Last Updated on September 25, 2022 4:54 am
If you have ever just wanted to store a bunch of files on your computer, only to have your hard drive chock full that you can’t store any more, and then realize that if you buy another hard drive you have to manipulate your data manually between them, then take a look at Stablebit Drivepool. It is a paid product, at $30 US, but offers a 30 day free trial without paying a dime up front.
Drivepool allows users to simply plug in any kind of storage device to their PC, as long as it’s formatted NTFS, it can be combined together with other drives and be seen and used as one giant disk drive, equal to the total capacity of all the disks combined. To simplify as an example, if you have a 1TB hard drive, throw in a 2TB hard drive, you can merge them together and now you have a 3TB hard drive. Under the hood, your two disks are still separate of course, there’s no Voltron or Steven Universe magic going on here, just in Windows they are managed as a single disk and Drivepool does all the file management for you behind the scenes.

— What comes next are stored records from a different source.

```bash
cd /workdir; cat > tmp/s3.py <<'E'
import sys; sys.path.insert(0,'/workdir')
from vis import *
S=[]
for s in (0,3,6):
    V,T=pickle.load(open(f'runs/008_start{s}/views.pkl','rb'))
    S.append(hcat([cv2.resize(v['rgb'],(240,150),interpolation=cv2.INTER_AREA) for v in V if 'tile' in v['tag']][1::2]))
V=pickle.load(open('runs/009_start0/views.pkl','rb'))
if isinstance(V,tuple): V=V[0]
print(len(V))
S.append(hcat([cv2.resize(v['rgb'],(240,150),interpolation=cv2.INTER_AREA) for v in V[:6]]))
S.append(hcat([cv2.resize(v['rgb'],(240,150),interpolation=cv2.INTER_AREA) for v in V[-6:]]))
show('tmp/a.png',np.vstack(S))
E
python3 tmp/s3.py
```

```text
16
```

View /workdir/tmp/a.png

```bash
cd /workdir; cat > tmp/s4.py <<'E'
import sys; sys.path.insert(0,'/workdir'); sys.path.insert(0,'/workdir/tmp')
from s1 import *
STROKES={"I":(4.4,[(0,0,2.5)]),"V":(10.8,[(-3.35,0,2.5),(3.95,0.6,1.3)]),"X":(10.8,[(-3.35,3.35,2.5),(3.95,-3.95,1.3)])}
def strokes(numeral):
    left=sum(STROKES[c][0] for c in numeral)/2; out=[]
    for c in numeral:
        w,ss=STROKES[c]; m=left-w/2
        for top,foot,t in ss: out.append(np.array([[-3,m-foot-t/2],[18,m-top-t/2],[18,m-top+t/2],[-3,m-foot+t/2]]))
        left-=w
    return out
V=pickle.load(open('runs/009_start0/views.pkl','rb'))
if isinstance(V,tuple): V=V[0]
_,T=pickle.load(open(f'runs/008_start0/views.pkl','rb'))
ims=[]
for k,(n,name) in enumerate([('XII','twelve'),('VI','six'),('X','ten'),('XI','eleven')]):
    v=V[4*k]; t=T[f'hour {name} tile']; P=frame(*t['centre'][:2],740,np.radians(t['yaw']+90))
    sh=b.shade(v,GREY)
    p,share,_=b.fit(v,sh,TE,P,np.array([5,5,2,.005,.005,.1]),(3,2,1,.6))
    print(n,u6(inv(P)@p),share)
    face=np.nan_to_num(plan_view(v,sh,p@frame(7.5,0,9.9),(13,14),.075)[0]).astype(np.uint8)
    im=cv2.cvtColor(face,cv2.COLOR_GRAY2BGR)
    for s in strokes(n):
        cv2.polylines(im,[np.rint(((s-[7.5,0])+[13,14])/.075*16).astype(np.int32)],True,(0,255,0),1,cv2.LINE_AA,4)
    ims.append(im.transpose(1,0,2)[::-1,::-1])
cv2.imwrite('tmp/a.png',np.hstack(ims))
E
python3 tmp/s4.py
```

All you have to do is simply add the disks in the Drivepool user interface to a pool, Drivepool will create its own drive letter, and you’re done. It’s really that simple. There is no limit to how many disks you can add to the pool, only whatever your PC can support through power delivery and add-in cards for more SATA ports (or USB ports even).
Drivepool is really an answer to the old Windows Home Server released in 2007 and it had a follow up, Windows Home Server 2011 (WHS 2011) that ended support in 2016. It had the same basic premise, to allow users to add disks of varying capacity and performance to one pool. That flexibility is important to many home and small business users. You don’t have to worry about adding multiple matching capacity disks to a RAID array or investing in some alternate hardware to store your junk. Just add drives as you see fit and expand the storage.
Another nice feature is that all the disks are still accessible as NTFS drives. So even if you pull a disk from your machine, your data will be accessible elsewhere. Obviously just note that your data will be spread across all the disks in the pool… by default. Drivepool allows users to specify which disk which folders reside on if they wish. That way you can still just access your data on one single pooled drive letter, but anything stored in your “movies” folder for example will only be housed on the disk you specified in Drivepool settings.
Additionally, folder duplication is an option to allow you to protect your data in the case of data corruption or drive failure on another disk. When you duplicate a file, it creates a copy of the files in the folders specified for duplication, to exist on two ore more physical disks in the pool. It doesn’t do this at time of file copy, however, but it does do it shortly after a file has been added, moved, or changed on the drive. It does all this in the background too, and does its best not to interfere with normal operations.
Stablebit offer another product as well, Scanner, which will run in the background to scan the surface of your hard drive for errors on a regular basis. By default I believe it is once a month, but can be set to whatever frequency you desire. It can be integrated into Drivepool so that if Scanner detects a failing drive, it will automatically evacuate data off the failing drive to other disks in the pool, given there is enough free storage space. The nice thing about duplicated files, is that Drivepool won’t waste time evacuating those files off the failing drive since another copy exists on another disk. It will then attempt to duplicate the data again given enough free space exists.
Windows does offer some options out of the box to do similar tasks like through Disk Management with spanned volumes, striped volumes (RAID 0), and mirrored volumes (RAID 1), but those don’t offer the flexibility of Drivepool. If you lose one disk in the spanned or striped volumes, you lose all the disk in the associated array. With Drivepool you lose one disk, you only lose the data on that disk, while the data on the other disks remains accessible. Windows Storage Spaces also exists, but it suffer from poor performance as well as difficulty or inability to recover data if one disk dies.
What Drivepool does isn’t quite new or unique, but what sets it apart is that it works transparently with Windows out of the box. It just takes a few minutes to set up and you’re good to go. There are other options available to tune it including which drives to prioritize saving data based on free space, an SSD optimizer/cache, and a bunch of other fine tuning if you desire. But out of the box it works great as is.
Drivepool competition would include Drivebender, which is another Windows pooling solution, that went extinct for a while but came back. They are both similar to what UnRAID does, but that is a specific Linux based, and requires it’s own machine to run. There is an option in Linux itself called mergerfs or unionfs that works very similarly to Drivepool. But again, that would require you to run Linux.
It’s really a nice application if you’re into storing lots of data and can’t be bothered with buying bigger hard drives all the time.